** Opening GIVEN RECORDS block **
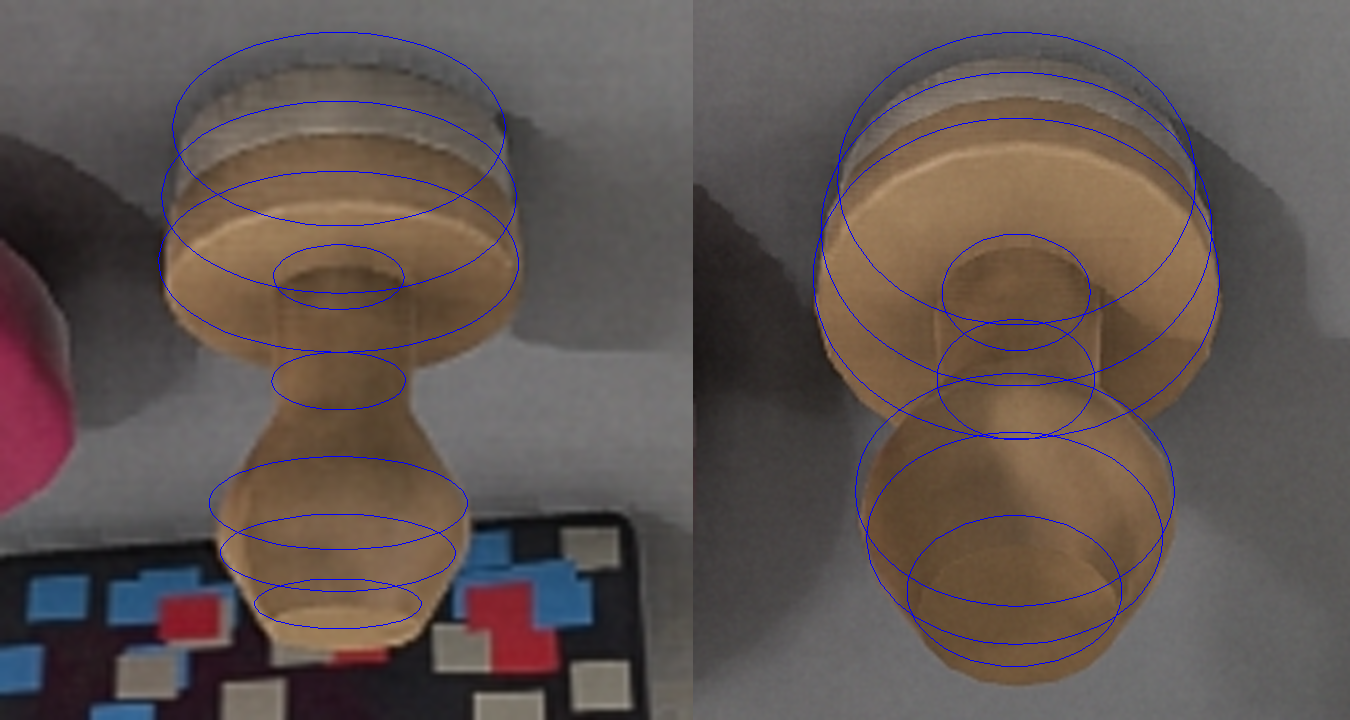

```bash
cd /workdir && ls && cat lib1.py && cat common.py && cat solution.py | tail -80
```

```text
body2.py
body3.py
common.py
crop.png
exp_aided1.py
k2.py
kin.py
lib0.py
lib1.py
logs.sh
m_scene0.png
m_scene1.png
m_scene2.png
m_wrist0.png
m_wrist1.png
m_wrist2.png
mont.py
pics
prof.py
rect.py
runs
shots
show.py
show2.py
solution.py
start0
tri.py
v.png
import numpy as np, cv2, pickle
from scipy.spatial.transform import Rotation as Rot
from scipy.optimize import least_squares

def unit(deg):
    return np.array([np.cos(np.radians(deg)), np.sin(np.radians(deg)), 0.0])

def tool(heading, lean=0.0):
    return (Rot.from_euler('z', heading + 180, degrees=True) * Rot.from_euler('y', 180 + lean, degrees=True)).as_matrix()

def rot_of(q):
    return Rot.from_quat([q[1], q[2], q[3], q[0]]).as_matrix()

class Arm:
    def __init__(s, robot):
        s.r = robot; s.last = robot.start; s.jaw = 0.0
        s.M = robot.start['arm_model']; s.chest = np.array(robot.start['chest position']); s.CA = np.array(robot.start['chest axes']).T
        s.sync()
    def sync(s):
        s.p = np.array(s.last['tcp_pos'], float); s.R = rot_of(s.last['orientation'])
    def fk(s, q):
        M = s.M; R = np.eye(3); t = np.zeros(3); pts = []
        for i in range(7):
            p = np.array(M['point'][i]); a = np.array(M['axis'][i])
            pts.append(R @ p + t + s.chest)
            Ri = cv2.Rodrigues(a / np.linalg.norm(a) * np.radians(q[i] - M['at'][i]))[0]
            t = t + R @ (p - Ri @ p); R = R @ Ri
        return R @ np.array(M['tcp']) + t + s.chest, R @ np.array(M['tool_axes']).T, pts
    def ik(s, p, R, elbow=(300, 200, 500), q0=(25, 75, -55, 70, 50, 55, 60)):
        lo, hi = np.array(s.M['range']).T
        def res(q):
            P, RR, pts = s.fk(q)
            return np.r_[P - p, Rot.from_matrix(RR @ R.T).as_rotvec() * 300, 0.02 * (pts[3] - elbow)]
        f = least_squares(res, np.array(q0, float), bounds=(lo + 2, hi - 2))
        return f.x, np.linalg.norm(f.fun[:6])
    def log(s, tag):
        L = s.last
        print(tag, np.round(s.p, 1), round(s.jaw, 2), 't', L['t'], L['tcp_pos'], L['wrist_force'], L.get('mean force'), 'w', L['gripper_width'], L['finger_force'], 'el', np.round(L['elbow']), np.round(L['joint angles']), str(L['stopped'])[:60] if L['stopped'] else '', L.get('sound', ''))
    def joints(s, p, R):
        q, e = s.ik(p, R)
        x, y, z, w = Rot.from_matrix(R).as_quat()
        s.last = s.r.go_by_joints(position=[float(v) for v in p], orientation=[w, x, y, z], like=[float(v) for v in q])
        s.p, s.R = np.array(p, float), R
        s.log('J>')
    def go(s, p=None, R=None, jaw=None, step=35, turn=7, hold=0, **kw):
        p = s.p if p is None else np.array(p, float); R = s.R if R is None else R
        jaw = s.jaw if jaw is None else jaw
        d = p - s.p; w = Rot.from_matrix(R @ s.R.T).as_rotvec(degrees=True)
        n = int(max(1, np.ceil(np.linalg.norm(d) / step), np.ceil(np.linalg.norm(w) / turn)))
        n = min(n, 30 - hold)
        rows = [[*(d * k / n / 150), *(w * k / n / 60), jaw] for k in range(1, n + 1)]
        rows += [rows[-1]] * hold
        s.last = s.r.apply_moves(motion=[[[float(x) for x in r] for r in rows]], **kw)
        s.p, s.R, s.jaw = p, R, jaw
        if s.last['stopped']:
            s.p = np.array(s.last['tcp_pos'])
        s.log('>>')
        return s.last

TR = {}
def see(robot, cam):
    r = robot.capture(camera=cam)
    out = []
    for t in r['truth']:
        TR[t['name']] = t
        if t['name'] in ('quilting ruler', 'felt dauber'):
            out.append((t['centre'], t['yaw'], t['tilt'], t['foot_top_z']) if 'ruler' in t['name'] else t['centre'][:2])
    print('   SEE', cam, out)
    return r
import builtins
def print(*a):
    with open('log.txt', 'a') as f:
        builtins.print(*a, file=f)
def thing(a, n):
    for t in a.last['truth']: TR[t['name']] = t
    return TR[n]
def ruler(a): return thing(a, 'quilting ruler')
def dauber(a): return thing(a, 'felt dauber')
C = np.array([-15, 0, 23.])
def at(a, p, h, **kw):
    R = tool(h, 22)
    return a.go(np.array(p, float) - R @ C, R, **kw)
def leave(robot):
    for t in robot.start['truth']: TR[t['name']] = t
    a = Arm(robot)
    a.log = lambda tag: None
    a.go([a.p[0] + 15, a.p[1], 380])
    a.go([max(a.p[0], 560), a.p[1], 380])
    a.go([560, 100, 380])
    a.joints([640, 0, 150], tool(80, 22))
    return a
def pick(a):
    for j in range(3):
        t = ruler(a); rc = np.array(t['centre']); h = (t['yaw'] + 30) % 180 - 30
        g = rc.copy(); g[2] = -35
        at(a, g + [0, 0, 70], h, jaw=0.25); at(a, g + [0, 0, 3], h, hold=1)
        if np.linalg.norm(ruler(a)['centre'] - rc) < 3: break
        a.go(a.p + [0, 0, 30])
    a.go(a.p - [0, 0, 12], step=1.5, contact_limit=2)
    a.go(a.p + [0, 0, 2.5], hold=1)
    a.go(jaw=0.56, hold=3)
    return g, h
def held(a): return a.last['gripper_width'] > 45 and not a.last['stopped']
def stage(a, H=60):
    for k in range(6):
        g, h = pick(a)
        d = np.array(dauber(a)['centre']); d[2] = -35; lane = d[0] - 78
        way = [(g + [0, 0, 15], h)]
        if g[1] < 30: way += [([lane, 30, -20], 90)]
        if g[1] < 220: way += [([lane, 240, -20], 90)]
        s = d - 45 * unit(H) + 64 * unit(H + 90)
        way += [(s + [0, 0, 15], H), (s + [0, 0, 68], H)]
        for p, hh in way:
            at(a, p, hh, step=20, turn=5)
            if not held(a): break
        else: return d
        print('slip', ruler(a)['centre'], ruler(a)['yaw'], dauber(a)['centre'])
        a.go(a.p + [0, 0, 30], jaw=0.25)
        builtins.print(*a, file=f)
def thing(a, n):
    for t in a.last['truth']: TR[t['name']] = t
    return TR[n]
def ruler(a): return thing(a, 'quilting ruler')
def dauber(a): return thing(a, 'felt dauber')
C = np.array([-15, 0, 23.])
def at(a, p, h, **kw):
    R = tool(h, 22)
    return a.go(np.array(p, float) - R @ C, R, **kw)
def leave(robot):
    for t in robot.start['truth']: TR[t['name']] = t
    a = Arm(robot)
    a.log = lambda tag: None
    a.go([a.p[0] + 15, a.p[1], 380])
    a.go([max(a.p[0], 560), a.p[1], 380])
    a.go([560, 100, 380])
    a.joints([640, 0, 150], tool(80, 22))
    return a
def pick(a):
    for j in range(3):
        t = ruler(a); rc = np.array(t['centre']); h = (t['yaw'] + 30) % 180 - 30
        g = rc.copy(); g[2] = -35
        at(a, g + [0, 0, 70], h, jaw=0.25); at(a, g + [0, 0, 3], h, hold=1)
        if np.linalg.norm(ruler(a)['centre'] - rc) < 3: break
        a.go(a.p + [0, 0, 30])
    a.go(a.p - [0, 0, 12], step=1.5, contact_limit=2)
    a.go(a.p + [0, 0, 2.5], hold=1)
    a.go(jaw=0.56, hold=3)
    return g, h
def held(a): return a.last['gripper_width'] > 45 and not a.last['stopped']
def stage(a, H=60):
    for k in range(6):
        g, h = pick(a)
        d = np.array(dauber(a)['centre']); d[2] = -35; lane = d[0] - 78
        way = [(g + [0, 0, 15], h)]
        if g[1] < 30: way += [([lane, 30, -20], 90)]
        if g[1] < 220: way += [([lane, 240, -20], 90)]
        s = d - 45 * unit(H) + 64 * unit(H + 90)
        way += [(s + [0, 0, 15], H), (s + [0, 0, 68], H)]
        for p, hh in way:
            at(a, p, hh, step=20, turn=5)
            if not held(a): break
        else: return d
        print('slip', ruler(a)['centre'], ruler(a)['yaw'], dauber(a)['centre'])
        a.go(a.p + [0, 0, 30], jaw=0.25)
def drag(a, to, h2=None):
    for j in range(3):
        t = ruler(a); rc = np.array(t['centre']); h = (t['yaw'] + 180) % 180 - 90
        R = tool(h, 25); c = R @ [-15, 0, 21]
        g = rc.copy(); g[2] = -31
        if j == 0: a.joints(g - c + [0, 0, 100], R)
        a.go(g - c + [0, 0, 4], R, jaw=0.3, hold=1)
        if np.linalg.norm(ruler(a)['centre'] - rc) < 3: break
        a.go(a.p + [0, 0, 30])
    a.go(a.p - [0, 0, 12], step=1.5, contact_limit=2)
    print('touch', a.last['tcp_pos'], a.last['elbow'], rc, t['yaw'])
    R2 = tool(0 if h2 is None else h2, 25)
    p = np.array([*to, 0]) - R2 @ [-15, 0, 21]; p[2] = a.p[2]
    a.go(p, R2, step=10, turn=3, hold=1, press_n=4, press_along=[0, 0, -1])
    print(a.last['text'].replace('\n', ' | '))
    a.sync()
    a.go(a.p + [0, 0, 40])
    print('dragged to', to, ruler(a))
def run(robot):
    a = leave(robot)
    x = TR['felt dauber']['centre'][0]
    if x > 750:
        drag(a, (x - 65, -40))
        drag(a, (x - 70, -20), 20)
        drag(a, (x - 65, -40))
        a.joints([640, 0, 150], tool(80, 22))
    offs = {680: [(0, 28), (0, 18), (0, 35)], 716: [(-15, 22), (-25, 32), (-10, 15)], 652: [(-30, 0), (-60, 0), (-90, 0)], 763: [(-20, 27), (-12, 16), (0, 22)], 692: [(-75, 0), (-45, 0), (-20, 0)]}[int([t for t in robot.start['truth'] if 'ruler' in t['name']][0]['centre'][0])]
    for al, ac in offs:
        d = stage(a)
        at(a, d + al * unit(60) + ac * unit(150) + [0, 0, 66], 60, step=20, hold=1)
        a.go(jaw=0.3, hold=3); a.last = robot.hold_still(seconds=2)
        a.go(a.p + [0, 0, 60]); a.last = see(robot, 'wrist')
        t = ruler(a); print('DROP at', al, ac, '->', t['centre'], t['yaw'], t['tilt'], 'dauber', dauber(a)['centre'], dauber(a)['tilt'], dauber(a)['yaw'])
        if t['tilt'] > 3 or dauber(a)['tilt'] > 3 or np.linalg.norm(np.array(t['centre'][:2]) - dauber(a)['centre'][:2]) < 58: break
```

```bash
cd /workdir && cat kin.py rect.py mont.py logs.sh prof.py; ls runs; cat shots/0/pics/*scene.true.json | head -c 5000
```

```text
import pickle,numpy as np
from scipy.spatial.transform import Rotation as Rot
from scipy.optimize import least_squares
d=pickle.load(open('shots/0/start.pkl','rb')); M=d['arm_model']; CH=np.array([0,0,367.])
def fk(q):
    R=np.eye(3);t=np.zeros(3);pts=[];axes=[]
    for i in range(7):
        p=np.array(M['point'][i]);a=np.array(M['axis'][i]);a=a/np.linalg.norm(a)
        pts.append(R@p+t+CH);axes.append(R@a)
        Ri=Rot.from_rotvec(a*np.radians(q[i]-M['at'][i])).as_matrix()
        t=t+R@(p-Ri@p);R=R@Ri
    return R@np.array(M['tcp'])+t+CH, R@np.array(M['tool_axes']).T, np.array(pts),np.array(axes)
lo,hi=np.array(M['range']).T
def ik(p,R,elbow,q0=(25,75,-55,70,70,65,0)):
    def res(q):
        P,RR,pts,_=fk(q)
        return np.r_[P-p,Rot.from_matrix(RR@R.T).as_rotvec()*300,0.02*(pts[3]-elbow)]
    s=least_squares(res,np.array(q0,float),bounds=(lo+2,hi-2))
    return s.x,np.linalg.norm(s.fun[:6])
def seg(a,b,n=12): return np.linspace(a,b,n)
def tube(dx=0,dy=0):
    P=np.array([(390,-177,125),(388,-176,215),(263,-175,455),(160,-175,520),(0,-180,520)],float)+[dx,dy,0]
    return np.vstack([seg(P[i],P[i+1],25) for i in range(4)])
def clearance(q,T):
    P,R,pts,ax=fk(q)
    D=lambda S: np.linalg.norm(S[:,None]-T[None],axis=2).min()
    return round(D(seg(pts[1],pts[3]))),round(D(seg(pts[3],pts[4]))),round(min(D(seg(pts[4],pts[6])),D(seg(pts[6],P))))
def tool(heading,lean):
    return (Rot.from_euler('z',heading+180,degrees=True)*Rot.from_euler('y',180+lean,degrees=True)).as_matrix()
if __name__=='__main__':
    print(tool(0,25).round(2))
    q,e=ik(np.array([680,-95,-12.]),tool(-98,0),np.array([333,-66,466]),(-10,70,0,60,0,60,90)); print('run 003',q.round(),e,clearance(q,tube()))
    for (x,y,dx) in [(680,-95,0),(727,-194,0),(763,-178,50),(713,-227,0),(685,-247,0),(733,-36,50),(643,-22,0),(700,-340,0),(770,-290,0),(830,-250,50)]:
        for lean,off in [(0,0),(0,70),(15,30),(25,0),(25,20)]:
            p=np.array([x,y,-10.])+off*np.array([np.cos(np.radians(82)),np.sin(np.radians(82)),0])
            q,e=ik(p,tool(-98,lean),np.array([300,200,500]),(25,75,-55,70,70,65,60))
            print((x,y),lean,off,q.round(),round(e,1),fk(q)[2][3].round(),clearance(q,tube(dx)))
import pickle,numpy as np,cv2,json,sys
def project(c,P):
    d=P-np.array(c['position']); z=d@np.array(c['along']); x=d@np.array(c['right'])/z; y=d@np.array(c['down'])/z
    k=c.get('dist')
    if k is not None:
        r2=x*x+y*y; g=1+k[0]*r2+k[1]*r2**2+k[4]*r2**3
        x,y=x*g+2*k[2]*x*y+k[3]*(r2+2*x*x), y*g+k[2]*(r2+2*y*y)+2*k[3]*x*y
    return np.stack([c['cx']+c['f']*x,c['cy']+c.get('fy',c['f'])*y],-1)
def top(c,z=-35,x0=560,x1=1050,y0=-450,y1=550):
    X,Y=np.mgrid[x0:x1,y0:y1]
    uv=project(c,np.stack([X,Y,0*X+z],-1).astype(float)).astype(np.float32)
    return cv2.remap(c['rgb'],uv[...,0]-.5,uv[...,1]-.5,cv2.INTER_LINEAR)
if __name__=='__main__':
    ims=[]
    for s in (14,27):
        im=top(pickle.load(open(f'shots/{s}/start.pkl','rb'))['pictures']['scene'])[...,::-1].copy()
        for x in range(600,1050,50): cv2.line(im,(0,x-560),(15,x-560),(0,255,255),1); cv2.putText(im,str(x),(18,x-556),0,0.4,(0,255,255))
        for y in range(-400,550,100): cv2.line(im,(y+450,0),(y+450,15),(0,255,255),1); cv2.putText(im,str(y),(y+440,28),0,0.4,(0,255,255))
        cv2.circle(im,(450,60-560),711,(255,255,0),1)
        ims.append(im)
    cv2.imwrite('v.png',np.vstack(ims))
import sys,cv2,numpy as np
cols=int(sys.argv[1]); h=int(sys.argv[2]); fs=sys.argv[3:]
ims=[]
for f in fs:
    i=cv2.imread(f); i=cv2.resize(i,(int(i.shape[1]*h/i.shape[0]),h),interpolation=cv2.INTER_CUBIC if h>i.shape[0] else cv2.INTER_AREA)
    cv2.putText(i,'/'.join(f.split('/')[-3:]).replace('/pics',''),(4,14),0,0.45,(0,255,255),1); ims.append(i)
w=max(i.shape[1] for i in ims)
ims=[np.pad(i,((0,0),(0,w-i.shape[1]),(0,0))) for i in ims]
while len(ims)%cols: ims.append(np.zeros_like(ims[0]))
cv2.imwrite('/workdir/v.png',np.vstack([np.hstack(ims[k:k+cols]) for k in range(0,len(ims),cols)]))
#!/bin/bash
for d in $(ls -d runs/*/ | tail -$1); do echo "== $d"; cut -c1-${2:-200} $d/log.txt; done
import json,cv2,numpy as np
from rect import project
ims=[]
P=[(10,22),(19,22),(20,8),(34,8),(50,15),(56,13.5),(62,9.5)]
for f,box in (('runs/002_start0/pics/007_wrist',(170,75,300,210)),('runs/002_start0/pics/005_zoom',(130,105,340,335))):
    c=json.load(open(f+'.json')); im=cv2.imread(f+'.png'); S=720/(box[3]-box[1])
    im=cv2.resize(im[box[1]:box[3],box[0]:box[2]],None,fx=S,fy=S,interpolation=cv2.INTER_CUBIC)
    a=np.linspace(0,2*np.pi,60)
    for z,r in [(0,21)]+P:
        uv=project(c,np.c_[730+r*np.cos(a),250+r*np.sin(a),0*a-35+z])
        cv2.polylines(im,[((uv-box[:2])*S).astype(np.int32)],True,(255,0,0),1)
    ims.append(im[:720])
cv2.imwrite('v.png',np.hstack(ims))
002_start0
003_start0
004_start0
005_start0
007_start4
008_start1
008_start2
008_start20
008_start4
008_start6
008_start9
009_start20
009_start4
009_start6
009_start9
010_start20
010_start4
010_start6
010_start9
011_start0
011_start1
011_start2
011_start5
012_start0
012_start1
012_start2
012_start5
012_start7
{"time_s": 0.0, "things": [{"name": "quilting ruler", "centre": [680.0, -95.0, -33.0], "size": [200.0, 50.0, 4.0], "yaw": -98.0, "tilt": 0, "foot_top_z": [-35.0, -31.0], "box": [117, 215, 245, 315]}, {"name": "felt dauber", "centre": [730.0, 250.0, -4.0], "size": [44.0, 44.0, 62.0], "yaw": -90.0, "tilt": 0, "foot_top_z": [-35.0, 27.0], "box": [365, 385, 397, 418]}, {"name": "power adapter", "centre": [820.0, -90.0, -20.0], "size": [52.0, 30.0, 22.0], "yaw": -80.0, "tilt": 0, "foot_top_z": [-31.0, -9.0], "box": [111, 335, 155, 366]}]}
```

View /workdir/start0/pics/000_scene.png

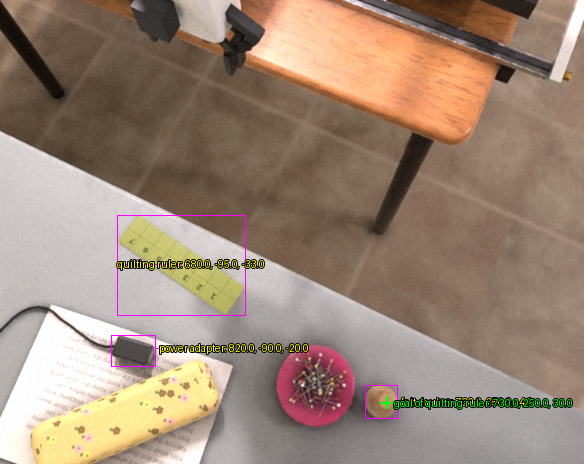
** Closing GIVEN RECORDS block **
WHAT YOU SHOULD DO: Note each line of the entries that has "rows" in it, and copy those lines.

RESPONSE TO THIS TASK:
        rows = [[*(d * k / n / 150), *(w * k / n / 60), jaw] for k in range(1, n + 1)]
        rows += [rows[-1]] * hold
        s.last = s.r.apply_moves(motion=[[[float(x) for x in r] for r in rows]], **kw)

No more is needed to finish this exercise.